Quando alla fine si era avvicinato a lei, Nives aveva smesso di pensare.

Le mani erano scattate da sole e l'avevano afferrato, stringendolo. Aveva ignorato gli squittii disperati, i graffi sulle dita, la coda che le frustava il viso, e aveva stretto sempre più forte, con maggiore decisione. Nel momento in cui l'animale aveva smesso di muoversi era scesa dall'albero e ne aveva riposto la carcassa nella bisaccia, per poi tornare ad appostarsi sul ramo.

Ne aveva uccisi tre.

Scuoiarli era stato anche peggiore, col sangue a imbrattarle le mani e gli abiti, la pelliccia difficile da togliere e i freddi musi disperati che la osservavano. Mangiare qualcosa di caldo, però, aveva ripagato ogni lacrima ingoiata ed era stato capace di ridurre l'eco dei versi degli animali che ancora le rombava nelle orecchie.

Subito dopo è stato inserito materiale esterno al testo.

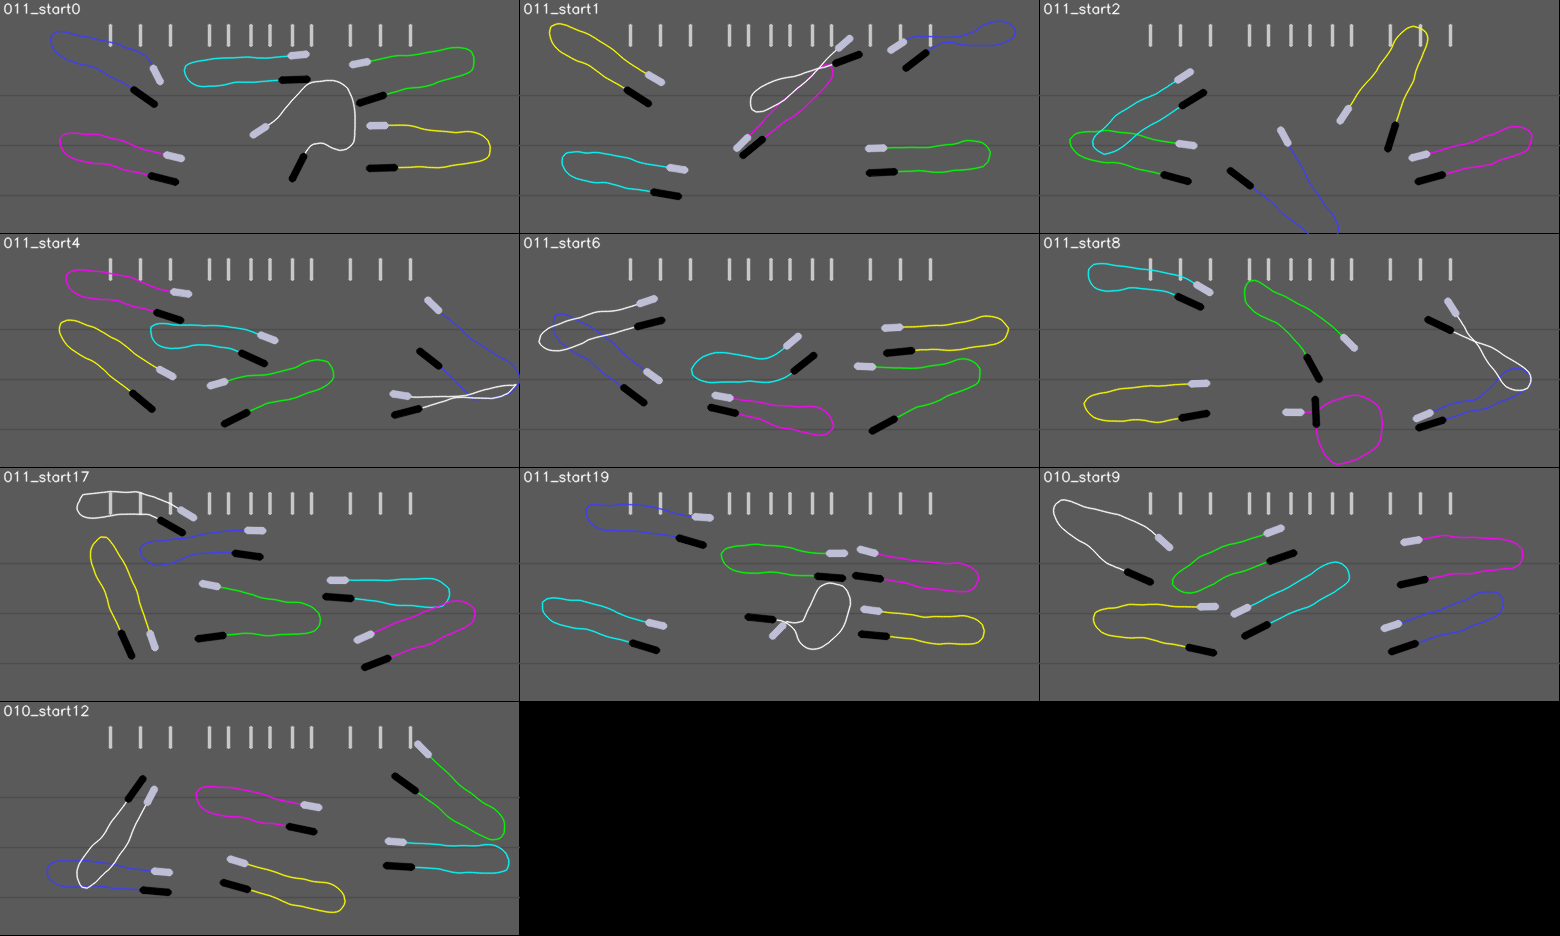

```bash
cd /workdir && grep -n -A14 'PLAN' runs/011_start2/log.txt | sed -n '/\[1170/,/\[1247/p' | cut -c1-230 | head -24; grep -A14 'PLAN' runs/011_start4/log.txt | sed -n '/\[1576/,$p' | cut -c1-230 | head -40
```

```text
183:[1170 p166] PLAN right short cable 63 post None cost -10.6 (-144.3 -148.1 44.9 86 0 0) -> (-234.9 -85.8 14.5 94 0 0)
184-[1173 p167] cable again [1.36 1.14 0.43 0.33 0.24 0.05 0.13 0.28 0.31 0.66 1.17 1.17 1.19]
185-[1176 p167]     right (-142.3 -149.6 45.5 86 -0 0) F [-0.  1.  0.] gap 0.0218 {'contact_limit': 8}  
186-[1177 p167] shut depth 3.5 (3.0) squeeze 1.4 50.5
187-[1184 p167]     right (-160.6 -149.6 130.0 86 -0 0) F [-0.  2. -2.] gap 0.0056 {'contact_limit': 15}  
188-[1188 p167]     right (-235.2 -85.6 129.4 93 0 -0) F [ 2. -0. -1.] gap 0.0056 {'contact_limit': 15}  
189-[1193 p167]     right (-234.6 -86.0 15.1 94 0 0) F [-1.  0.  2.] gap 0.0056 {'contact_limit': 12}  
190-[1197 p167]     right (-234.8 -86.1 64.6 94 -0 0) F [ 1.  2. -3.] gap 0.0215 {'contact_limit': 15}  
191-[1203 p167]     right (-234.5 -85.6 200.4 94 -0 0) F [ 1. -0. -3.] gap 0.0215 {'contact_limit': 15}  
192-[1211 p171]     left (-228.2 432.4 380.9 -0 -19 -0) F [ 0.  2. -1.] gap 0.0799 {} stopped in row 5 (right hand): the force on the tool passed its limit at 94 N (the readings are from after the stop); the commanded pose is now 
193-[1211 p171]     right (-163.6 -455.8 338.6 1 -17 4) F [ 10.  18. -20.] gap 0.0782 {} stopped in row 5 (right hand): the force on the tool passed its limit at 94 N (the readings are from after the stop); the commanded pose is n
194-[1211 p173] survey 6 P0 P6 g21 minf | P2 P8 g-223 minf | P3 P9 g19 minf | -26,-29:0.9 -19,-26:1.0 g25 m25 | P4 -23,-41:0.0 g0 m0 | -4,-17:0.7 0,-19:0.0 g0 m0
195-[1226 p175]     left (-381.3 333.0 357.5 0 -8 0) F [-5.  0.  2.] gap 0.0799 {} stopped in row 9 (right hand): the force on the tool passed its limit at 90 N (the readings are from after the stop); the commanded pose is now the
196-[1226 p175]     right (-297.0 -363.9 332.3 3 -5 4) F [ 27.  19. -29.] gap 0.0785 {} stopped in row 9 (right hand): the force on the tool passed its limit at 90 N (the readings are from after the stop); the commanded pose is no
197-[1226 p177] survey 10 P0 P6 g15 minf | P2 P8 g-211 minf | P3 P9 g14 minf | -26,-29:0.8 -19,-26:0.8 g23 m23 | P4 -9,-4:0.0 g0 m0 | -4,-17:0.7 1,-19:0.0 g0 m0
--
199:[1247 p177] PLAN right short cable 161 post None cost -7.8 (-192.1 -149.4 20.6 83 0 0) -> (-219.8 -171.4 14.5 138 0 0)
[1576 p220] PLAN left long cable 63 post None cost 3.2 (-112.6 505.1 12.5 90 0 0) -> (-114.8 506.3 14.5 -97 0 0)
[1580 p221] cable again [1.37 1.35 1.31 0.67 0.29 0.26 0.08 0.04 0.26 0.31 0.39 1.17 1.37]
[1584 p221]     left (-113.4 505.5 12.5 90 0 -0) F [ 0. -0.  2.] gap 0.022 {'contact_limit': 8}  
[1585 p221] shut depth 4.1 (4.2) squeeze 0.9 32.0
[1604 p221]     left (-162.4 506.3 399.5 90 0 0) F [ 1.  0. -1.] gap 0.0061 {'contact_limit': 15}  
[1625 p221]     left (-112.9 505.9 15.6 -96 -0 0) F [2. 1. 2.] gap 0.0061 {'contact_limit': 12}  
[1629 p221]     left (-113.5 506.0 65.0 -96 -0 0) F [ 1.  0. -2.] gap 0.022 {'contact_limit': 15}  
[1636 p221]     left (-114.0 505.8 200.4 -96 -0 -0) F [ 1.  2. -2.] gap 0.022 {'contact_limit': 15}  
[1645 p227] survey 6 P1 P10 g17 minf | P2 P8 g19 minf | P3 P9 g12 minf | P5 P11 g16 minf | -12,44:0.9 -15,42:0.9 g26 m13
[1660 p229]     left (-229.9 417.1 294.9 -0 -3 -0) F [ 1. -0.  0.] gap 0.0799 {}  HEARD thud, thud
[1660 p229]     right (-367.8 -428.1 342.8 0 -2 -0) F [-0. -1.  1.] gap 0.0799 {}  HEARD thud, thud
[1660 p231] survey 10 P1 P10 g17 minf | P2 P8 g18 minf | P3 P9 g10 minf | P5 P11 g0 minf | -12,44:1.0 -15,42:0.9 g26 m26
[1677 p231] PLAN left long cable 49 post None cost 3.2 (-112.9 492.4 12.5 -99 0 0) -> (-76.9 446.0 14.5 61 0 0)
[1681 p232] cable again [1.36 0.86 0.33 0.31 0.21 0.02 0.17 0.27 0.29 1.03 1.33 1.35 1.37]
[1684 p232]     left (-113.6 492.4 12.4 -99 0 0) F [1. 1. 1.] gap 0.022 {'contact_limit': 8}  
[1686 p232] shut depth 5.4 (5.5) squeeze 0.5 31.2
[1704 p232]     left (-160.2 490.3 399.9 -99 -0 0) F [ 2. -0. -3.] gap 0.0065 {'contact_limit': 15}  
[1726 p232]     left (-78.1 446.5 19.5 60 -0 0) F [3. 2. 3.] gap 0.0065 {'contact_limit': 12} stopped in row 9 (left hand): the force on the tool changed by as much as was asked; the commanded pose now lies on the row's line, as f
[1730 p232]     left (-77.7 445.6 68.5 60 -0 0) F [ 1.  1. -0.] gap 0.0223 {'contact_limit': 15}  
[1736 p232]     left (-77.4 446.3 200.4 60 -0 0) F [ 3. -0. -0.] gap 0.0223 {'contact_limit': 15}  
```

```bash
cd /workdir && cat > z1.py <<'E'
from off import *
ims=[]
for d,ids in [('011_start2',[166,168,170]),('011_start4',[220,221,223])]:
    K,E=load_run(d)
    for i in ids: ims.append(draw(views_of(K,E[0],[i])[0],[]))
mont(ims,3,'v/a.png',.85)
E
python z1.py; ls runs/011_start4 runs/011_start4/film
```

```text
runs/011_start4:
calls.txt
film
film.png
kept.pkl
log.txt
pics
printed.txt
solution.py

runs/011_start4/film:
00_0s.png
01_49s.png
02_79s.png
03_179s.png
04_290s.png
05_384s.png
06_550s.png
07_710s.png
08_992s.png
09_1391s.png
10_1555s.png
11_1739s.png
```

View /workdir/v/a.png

Il giorno seguente aveva trovato una nuova fonte d'acqua e si era lavata le mani, strofinando via parte del sangue rappreso che imbrattava gli abiti lerci e pieni di fango. La ragazza dall'altra parte della superficie increspata del fiumicello l'aveva guardata con compassione, i capelli unti raccolti una treccia di fortuna e il viso impolverato e scavato dalle lacrime piante durante la notte.

L'aveva sciacquata via con un colpo secco e aveva ripreso il cammino.

Di scoiattoli, poi, ne aveva uccisi altri, ma da quando aveva messo piede nella pineta era stata costretta a razionare ancora una volta le già magre scorte. In compenso, gran parte della neve si era sciolta, cosa che le permetteva di trascorrere la notte accoccolata vicino al fuoco.